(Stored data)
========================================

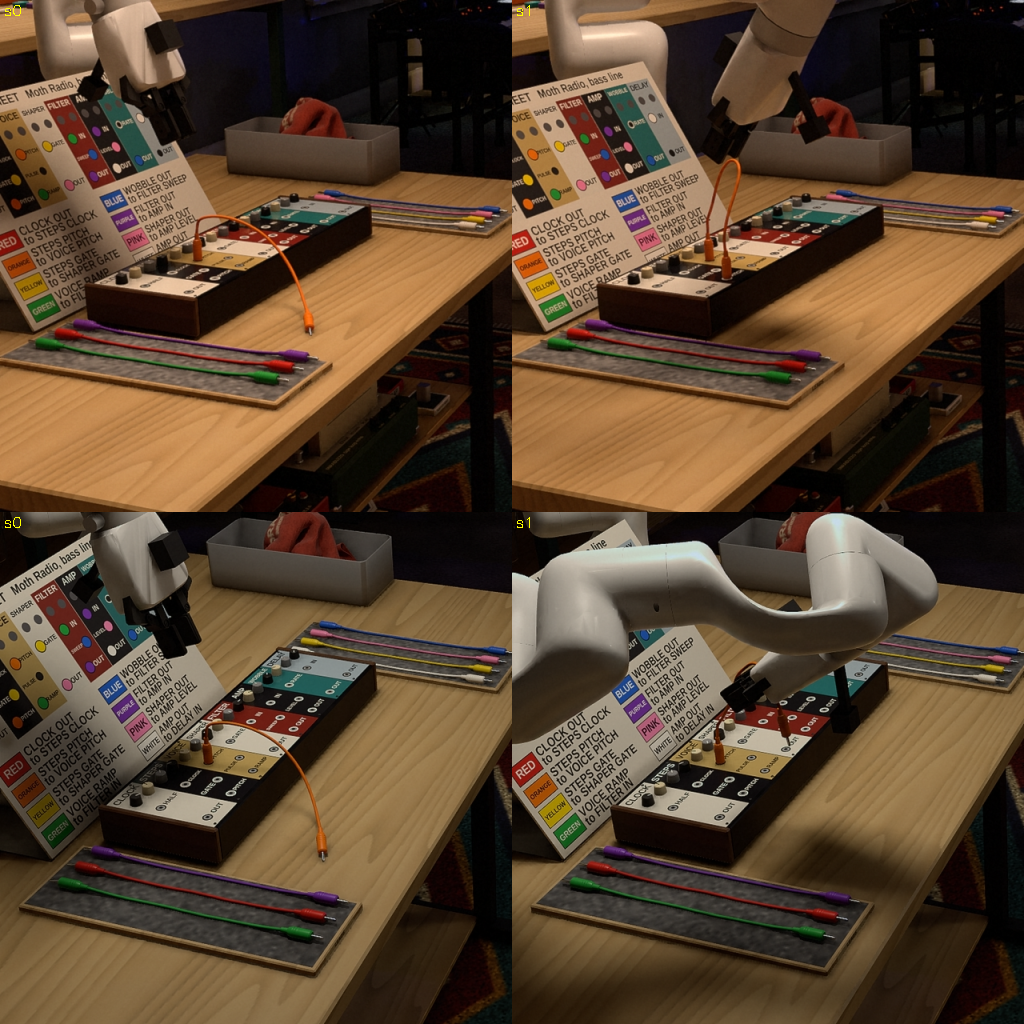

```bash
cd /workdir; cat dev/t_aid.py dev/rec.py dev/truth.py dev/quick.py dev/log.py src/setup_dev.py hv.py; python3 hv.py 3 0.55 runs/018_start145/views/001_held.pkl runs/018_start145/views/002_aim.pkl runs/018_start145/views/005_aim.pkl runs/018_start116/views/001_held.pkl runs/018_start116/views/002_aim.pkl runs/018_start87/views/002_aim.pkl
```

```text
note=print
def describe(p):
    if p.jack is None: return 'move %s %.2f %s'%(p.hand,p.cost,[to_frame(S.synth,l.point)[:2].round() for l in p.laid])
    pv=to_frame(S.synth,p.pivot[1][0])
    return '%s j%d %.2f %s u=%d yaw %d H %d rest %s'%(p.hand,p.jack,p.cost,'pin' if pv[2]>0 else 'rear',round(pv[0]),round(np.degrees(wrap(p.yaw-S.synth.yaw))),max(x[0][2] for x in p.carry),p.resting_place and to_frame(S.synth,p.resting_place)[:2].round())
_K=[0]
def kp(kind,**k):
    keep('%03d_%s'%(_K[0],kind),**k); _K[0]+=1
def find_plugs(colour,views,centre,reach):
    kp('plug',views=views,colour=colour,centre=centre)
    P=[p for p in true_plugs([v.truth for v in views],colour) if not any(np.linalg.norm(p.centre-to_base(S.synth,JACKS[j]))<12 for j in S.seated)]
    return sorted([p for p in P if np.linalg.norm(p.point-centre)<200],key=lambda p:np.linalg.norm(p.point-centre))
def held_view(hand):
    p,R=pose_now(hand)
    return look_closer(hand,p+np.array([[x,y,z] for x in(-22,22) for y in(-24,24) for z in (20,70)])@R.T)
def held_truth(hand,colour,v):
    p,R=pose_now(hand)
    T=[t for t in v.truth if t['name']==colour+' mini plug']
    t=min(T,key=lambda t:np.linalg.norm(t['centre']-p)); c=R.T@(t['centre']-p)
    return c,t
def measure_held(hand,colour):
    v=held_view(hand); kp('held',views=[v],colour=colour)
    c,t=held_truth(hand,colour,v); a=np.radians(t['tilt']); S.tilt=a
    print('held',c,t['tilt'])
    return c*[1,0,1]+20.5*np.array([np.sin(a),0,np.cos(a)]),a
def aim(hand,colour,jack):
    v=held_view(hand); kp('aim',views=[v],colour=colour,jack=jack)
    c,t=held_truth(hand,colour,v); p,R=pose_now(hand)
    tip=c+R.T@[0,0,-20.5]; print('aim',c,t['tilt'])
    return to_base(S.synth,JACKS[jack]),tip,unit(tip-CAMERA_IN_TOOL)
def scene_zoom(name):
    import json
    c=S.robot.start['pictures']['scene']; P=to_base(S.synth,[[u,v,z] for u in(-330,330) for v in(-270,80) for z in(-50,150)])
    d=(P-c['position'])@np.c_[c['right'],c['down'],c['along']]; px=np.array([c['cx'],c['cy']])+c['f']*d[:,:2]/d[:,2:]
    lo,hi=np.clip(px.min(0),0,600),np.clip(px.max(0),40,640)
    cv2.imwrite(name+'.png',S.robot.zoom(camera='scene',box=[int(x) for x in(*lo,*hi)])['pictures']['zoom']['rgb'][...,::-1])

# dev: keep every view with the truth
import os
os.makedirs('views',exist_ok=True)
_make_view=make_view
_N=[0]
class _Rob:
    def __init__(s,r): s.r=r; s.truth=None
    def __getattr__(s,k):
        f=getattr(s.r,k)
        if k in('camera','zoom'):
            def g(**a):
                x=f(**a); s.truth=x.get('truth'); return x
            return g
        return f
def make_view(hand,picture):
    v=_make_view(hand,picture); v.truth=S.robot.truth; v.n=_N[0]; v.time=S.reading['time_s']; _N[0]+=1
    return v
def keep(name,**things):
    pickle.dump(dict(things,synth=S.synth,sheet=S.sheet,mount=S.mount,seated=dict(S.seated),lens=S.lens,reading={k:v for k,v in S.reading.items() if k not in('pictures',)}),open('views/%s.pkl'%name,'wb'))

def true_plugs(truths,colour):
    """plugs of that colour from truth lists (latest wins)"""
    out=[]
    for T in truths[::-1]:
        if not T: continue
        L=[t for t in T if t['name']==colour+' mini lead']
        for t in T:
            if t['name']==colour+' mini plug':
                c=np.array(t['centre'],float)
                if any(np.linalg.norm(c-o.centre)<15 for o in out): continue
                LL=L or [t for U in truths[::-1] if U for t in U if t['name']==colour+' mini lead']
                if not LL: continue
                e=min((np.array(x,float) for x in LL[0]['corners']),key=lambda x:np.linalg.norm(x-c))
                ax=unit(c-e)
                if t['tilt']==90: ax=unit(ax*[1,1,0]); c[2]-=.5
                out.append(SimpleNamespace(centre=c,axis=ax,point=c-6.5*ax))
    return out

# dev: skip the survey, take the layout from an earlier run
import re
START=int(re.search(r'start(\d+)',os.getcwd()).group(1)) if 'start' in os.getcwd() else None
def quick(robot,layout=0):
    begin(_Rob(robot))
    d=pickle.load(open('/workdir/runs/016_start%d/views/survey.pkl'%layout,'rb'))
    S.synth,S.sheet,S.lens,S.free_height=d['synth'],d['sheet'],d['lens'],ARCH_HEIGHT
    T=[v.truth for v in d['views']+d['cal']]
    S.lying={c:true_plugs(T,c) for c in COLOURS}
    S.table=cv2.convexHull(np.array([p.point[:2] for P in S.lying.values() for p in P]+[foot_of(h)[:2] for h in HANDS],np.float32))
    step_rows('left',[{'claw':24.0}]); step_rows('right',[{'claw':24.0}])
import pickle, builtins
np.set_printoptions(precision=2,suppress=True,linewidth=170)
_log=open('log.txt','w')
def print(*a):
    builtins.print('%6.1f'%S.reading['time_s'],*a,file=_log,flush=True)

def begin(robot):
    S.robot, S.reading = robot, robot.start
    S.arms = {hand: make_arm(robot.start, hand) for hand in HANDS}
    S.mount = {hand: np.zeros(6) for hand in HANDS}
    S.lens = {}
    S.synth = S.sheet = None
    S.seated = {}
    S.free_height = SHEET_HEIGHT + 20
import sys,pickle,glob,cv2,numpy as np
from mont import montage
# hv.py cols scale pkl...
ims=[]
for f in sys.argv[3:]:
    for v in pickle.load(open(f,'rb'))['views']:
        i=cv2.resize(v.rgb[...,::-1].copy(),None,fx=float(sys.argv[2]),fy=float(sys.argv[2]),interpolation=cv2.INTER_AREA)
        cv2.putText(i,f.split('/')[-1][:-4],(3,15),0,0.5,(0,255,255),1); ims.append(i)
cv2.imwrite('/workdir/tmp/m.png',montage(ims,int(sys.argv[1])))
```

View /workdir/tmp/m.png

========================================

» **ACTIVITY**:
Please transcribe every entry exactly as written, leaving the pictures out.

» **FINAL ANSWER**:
```bash
cd /workdir; cat dev/t_aid.py dev/rec.py dev/truth.py dev/quick.py dev/log.py src/setup_dev.py hv.py; python3 hv.py 3 0.55 runs/018_start145/views/001_held.pkl runs/018_start145/views/002_aim.pkl runs/018_start145/views/005_aim.pkl runs/018_start116/views/001_held.pkl runs/018_start116/views/002_aim.pkl runs/018_start87/views/002_aim.pkl
```

```text
note=print
def describe(p):
    if p.jack is None: return 'move %s %.2f %s'%(p.hand,p.cost,[to_frame(S.synth,l.point)[:2].round() for l in p.laid])
    pv=to_frame(S.synth,p.pivot[1][0])
    return '%s j%d %.2f %s u=%d yaw %d H %d rest %s'%(p.hand,p.jack,p.cost,'pin' if pv[2]>0 else 'rear',round(pv[0]),round(np.degrees(wrap(p.yaw-S.synth.yaw))),max(x[0][2] for x in p.carry),p.resting_place and to_frame(S.synth,p.resting_place)[:2].round())
_K=[0]
def kp(kind,**k):
    keep('%03d_%s'%(_K[0],kind),**k); _K[0]+=1
def find_plugs(colour,views,centre,reach):
    kp('plug',views=views,colour=colour,centre=centre)
    P=[p for p in true_plugs([v.truth for v in views],colour) if not any(np.linalg.norm(p.centre-to_base(S.synth,JACKS[j]))<12 for j in S.seated)]
    return sorted([p for p in P if np.linalg.norm(p.point-centre)<200],key=lambda p:np.linalg.norm(p.point-centre))
def held_view(hand):
    p,R=pose_now(hand)
    return look_closer(hand,p+np.array([[x,y,z] for x in(-22,22) for y in(-24,24) for z in (20,70)])@R.T)
def held_truth(hand,colour,v):
    p,R=pose_now(hand)
    T=[t for t in v.truth if t['name']==colour+' mini plug']
    t=min(T,key=lambda t:np.linalg.norm(t['centre']-p)); c=R.T@(t['centre']-p)
    return c,t
def measure_held(hand,colour):
    v=held_view(hand); kp('held',views=[v],colour=colour)
    c,t=held_truth(hand,colour,v); a=np.radians(t['tilt']); S.tilt=a
    print('held',c,t['tilt'])
    return c*[1,0,1]+20.5*np.array([np.sin(a),0,np.cos(a)]),a
def aim(hand,colour,jack):
    v=held_view(hand); kp('aim',views=[v],colour=colour,jack=jack)
    c,t=held_truth(hand,colour,v); p,R=pose_now(hand)
    tip=c+R.T@[0,0,-20.5]; print('aim',c,t['tilt'])
    return to_base(S.synth,JACKS[jack]),tip,unit(tip-CAMERA_IN_TOOL)
def scene_zoom(name):
    import json
    c=S.robot.start['pictures']['scene']; P=to_base(S.synth,[[u,v,z] for u in(-330,330) for v in(-270,80) for z in(-50,150)])
    d=(P-c['position'])@np.c_[c['right'],c['down'],c['along']]; px=np.array([c['cx'],c['cy']])+c['f']*d[:,:2]/d[:,2:]
    lo,hi=np.clip(px.min(0),0,600),np.clip(px.max(0),40,640)
    cv2.imwrite(name+'.png',S.robot.zoom(camera='scene',box=[int(x) for x in(*lo,*hi)])['pictures']['zoom']['rgb'][...,::-1])

# dev: keep every view with the truth
import os
os.makedirs('views',exist_ok=True)
_make_view=make_view
_N=[0]
class _Rob:
    def __init__(s,r): s.r=r; s.truth=None
    def __getattr__(s,k):
        f=getattr(s.r,k)
        if k in('camera','zoom'):
            def g(**a):
                x=f(**a); s.truth=x.get('truth'); return x
            return g
        return f
def make_view(hand,picture):
    v=_make_view(hand,picture); v.truth=S.robot.truth; v.n=_N[0]; v.time=S.reading['time_s']; _N[0]+=1
    return v
def keep(name,**things):
    pickle.dump(dict(things,synth=S.synth,sheet=S.sheet,mount=S.mount,seated=dict(S.seated),lens=S.lens,reading={k:v for k,v in S.reading.items() if k not in('pictures',)}),open('views/%s.pkl'%name,'wb'))

def true_plugs(truths,colour):
    """plugs of that colour from truth lists (latest wins)"""
    out=[]
    for T in truths[::-1]:
        if not T: continue
        L=[t for t in T if t['name']==colour+' mini lead']
        for t in T:
            if t['name']==colour+' mini plug':
                c=np.array(t['centre'],float)
                if any(np.linalg.norm(c-o.centre)<15 for o in out): continue
                LL=L or [t for U in truths[::-1] if U for t in U if t['name']==colour+' mini lead']
                if not LL: continue
                e=min((np.array(x,float) for x in LL[0]['corners']),key=lambda x:np.linalg.norm(x-c))
                ax=unit(c-e)
                if t['tilt']==90: ax=unit(ax*[1,1,0]); c[2]-=.5
                out.append(SimpleNamespace(centre=c,axis=ax,point=c-6.5*ax))
    return out

# dev: skip the survey, take the layout from an earlier run
import re
START=int(re.search(r'start(\d+)',os.getcwd()).group(1)) if 'start' in os.getcwd() else None
def quick(robot,layout=0):
    begin(_Rob(robot))
    d=pickle.load(open('/workdir/runs/016_start%d/views/survey.pkl'%layout,'rb'))
    S.synth,S.sheet,S.lens,S.free_height=d['synth'],d['sheet'],d['lens'],ARCH_HEIGHT
    T=[v.truth for v in d['views']+d['cal']]
    S.lying={c:true_plugs(T,c) for c in COLOURS}
    S.table=cv2.convexHull(np.array([p.point[:2] for P in S.lying.values() for p in P]+[foot_of(h)[:2] for h in HANDS],np.float32))
    step_rows('left',[{'claw':24.0}]); step_rows('right',[{'claw':24.0}])
import pickle, builtins
np.set_printoptions(precision=2,suppress=True,linewidth=170)
_log=open('log.txt','w')
def print(*a):
    builtins.print('%6.1f'%S.reading['time_s'],*a,file=_log,flush=True)

def begin(robot):
    S.robot, S.reading = robot, robot.start
    S.arms = {hand: make_arm(robot.start, hand) for hand in HANDS}
    S.mount = {hand: np.zeros(6) for hand in HANDS}
    S.lens = {}
    S.synth = S.sheet = None
    S.seated = {}
    S.free_height = SHEET_HEIGHT + 20
import sys,pickle,glob,cv2,numpy as np
from mont import montage
# hv.py cols scale pkl...
ims=[]
for f in sys.argv[3:]:
    for v in pickle.load(open(f,'rb'))['views']:
        i=cv2.resize(v.rgb[...,::-1].copy(),None,fx=float(sys.argv[2]),fy=float(sys.argv[2]),interpolation=cv2.INTER_AREA)
        cv2.putText(i,f.split('/')[-1][:-4],(3,15),0,0.5,(0,255,255),1); ims.append(i)
cv2.imwrite('/workdir/tmp/m.png',montage(ims,int(sys.argv[1])))
```

View /workdir/tmp/m.png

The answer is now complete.